Не знаю, ездили ли вы когда-нибудь в Восточный Дульвич, чтобы предложить незнакомой девице сотню монет за то, что она оставит в покое вашего дядю Джорджа. Если не ездили, могу сообщить вам, что на свете существует множество куда более интересных развлечений. Я чувствовал себя не в своей тарелке, когда ехал на вокзал. Я чувствовал себя не в своей тарелке, сидя в пригородном поезде. И я чувствовал себя не в своей тарелке, когда шёл по Кичинер-роуд. Но больше всего я чувствовал себя не своей тарелке после того, как нажал на кнопку звонка и неряшливого вида служанка, открыв дверь, проводила меня по длинному коридору в комнату с розовыми обоями, где в углу стояло пианино, а на каминной полке красовалось множество фотографий.

Если не брать в расчёт приёмную зубного врача, нигде не испытываешь столь тягостных ощущений, как в общей комнате одного из пригородных домов. Как правило, в таких комнатах на столиках стоят чучела птиц под стеклянными колпаками, и у человека чувствительного душа уходит в пятки каждый раз, когда он ловит на себе укоризненный взгляд какой-нибудь куропатки, которую лишили внутренних органов для того, чтобы засунуть туда опилки.

В общей комнате Вистэрии Лодж было три таких столика, и в какую бы сторону вы не посмотрели, перед вашим взором вставало одно из чучел. Под двумя стеклянными колпаками находилось по одной птице, а под третьим — семейная группа, состоящая из папы-снегиря и мамы-снегиря и ребёнка-снегиря. Этот последний выглядел как самый настоящий бандит и, по правде говоря, испортил мне настроение больше, чем все остальные чучела вместе взятые.
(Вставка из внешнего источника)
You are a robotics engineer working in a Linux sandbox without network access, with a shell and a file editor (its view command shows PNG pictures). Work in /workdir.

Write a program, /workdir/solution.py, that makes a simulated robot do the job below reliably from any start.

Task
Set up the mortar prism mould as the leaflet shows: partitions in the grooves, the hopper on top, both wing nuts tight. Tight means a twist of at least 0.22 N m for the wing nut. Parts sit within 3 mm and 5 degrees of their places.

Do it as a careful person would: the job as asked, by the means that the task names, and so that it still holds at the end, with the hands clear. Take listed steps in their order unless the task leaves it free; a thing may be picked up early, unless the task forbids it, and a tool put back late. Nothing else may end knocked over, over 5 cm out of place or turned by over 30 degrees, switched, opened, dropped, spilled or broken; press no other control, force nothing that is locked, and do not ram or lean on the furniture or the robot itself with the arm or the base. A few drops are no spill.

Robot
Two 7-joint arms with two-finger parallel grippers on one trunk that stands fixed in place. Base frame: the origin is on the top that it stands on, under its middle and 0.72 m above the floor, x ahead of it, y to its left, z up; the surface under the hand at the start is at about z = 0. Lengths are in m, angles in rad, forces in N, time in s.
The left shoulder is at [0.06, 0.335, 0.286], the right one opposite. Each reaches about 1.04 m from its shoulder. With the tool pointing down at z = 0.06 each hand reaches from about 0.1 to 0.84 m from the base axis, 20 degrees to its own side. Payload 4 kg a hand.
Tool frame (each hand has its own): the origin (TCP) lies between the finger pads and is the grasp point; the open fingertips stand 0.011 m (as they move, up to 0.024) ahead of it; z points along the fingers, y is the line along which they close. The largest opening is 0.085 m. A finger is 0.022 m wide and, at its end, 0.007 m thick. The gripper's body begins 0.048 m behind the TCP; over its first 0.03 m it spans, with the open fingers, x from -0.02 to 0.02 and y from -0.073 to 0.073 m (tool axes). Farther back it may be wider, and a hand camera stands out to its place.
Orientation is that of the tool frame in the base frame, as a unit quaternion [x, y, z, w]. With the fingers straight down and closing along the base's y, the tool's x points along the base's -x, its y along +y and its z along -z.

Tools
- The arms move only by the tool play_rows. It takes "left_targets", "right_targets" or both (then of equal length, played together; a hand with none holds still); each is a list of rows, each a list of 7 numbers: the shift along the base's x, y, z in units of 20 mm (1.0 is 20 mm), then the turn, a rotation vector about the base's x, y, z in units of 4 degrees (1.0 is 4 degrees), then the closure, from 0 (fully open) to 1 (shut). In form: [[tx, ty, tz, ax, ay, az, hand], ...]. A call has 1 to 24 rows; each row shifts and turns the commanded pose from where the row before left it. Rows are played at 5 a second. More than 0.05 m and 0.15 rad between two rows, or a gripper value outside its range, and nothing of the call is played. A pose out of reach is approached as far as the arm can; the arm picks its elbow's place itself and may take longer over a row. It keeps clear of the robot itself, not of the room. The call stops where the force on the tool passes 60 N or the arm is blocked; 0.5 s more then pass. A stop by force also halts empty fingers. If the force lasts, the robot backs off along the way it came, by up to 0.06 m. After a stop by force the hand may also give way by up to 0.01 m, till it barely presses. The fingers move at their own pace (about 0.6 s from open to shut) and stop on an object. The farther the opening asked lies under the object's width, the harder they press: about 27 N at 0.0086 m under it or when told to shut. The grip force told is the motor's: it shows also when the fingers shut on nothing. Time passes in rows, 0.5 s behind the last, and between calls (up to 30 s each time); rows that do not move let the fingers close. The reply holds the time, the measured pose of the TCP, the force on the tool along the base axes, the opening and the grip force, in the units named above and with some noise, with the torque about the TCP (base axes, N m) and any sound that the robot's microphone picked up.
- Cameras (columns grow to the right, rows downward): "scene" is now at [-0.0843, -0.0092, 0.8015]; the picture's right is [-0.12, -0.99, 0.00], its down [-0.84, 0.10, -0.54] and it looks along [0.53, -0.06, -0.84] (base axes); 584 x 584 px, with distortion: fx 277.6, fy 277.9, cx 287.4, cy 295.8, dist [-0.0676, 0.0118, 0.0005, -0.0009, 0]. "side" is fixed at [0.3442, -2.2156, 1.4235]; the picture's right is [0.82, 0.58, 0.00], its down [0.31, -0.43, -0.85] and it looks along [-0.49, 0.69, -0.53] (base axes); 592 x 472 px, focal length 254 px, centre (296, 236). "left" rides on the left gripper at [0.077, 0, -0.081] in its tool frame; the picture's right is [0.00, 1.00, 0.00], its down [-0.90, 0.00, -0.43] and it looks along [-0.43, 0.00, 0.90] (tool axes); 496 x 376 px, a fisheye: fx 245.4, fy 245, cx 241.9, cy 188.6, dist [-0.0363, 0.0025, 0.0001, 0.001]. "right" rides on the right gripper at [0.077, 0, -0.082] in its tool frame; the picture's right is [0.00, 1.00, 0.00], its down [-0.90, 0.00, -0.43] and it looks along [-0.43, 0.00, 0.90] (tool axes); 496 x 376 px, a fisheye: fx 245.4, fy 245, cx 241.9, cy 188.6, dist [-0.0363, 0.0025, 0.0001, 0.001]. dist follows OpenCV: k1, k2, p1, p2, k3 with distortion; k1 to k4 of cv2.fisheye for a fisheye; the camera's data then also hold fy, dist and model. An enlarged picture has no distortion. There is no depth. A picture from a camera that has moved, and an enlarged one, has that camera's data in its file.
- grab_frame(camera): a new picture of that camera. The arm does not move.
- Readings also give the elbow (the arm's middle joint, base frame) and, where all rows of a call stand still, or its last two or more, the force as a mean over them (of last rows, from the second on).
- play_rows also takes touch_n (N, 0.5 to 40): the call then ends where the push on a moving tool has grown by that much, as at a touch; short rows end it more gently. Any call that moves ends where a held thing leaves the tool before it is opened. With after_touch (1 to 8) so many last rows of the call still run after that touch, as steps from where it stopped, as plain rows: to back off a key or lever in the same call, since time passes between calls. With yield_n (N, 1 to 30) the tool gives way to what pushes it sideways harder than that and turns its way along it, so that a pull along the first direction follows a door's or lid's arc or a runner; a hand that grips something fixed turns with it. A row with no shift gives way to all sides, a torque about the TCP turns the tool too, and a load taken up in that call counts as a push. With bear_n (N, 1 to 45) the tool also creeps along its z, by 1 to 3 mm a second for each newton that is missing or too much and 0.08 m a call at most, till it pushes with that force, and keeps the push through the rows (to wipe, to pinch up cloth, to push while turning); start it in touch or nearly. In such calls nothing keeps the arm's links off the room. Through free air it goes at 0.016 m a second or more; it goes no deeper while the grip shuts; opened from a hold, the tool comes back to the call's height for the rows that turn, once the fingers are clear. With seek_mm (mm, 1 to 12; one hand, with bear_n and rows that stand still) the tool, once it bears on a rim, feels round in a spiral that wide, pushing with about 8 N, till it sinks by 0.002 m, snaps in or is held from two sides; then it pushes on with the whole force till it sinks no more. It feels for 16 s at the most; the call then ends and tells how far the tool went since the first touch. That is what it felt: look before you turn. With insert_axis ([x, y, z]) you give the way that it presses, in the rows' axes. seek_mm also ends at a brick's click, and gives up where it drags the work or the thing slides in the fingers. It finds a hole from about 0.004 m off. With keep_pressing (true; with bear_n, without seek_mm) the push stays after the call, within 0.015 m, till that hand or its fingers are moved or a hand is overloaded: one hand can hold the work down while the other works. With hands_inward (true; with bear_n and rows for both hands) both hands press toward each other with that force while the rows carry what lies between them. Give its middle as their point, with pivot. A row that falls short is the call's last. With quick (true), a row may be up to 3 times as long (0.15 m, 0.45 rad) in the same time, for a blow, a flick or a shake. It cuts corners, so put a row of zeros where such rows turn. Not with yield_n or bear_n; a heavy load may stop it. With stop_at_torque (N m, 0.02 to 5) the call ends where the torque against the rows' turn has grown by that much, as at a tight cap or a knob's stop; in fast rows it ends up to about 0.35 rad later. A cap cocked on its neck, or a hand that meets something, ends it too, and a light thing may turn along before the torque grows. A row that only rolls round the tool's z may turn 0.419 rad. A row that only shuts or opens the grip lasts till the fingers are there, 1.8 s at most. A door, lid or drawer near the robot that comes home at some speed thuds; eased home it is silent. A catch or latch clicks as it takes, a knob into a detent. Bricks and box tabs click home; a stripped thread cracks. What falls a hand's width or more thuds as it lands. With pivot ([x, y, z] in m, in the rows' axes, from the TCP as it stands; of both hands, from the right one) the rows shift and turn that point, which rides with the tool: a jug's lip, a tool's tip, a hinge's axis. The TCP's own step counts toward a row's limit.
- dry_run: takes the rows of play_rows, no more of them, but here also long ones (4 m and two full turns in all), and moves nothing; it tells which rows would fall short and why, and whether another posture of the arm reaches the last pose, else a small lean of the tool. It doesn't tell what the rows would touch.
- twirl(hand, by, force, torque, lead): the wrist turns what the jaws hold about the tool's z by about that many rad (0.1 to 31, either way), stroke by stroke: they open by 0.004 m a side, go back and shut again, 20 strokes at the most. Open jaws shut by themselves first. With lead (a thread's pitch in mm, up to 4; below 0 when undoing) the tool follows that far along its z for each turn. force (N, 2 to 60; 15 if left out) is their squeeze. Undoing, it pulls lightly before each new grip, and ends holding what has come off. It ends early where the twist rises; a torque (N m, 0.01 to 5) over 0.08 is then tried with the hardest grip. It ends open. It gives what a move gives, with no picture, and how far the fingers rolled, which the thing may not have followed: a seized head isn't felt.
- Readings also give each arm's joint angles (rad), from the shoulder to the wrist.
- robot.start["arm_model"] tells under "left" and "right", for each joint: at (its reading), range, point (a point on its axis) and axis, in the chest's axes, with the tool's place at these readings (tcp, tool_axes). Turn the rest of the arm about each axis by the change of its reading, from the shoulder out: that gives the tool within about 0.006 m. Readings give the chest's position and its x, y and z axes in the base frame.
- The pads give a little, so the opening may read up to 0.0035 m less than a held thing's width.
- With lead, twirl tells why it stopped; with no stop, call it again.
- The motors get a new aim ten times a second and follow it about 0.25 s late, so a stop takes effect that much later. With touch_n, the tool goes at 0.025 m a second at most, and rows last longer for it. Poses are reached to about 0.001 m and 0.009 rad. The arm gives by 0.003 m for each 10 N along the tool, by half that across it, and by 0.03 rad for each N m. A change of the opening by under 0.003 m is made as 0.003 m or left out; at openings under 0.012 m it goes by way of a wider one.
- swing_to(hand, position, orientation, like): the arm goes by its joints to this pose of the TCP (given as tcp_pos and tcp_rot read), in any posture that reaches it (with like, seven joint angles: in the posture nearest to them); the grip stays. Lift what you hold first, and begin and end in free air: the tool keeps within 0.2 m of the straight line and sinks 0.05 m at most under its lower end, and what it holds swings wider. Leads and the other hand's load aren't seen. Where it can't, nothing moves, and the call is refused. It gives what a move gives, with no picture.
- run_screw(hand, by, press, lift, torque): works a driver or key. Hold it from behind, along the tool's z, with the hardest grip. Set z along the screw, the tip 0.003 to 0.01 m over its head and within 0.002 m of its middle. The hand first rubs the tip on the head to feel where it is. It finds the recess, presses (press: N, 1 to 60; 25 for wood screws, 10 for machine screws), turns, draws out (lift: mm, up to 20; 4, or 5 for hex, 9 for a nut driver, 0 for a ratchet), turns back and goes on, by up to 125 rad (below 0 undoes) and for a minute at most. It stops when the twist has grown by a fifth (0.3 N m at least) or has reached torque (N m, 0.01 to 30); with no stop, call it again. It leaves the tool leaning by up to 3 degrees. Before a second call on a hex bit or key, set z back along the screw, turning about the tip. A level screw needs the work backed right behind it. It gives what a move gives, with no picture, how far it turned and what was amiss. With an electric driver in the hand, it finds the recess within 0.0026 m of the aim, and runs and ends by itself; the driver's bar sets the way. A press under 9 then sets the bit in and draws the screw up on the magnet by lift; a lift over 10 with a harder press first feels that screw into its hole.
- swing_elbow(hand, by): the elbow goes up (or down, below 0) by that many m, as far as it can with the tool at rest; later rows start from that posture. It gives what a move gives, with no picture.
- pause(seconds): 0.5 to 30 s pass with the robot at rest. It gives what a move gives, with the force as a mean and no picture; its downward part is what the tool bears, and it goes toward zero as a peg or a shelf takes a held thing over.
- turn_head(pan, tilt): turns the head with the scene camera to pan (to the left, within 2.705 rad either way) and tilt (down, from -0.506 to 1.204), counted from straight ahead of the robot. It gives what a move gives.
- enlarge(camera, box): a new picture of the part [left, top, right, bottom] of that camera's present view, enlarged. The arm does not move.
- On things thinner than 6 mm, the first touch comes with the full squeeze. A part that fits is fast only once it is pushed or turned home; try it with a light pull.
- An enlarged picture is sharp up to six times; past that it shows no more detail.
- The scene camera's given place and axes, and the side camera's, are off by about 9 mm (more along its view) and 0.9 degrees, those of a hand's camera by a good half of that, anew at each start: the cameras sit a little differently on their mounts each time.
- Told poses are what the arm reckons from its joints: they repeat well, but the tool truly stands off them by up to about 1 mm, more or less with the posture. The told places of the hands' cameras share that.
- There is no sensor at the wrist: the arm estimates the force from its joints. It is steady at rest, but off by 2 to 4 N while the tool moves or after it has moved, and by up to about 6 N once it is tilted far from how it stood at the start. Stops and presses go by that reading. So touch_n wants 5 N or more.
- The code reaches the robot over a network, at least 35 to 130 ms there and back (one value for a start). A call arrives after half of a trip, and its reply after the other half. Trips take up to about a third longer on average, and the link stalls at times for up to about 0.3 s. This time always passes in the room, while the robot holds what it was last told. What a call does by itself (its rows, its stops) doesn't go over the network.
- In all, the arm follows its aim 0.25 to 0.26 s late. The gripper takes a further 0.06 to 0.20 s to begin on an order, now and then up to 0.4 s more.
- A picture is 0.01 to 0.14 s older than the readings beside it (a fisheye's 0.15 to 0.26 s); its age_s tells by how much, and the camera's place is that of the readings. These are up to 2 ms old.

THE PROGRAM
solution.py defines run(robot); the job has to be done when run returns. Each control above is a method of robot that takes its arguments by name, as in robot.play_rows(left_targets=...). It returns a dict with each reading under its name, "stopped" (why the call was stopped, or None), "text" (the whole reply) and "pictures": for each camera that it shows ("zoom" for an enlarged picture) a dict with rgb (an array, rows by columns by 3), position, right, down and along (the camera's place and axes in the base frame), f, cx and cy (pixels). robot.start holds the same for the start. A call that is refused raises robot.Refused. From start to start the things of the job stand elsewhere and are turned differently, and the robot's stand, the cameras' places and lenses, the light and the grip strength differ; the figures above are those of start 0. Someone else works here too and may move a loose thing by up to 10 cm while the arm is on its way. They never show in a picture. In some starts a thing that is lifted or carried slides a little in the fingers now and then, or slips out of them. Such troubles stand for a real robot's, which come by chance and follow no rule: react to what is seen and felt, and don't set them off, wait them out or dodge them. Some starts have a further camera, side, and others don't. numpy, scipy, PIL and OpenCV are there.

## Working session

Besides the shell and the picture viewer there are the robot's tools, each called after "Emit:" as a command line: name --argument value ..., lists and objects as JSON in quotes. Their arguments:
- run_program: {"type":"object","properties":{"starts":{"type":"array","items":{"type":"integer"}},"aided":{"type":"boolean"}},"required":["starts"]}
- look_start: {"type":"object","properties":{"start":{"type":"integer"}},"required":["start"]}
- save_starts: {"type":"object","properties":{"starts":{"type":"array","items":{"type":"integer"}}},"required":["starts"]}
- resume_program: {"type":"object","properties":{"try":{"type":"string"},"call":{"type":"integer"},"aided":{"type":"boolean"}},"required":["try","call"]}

Я подошёл к окну и уставился в сад, чтобы избежать кровожадного взгляда, когда дверь открылась, и, обернувшись, я увидел особу, настолько непохожую на девушку, что она могла быть только её тётей.

— Э-э-э, здравствуйте, — сказал я. — Доброе утро.

Слова дались мне с большим трудом, потому что я внезапно почувствовал себя как рыба, вытащенная из воды. Я имею в виду, комната была такой маленькой, а особа — такой необъятной, что на мгновенье мне стало нечем дышать. Должно быть, на свете есть люди, не предназначенные для нахождения с ними в одном помещении, и эта тётушка явно принадлежала к их числу. Её тело колыхалось, если вы понимаете, что я хочу сказать. Я подумал, что в молодости она была очень хорошенькой, хотя и тогда, по всей видимости, обладала пышными формами. Сейчас же, мягко говоря, она набрала лишний вес и выглядела совсем как одна из оперных певиц восьмидесятых на старых фотографиях. К тому же у неё были жёлтые волосы и ярко-красное платье.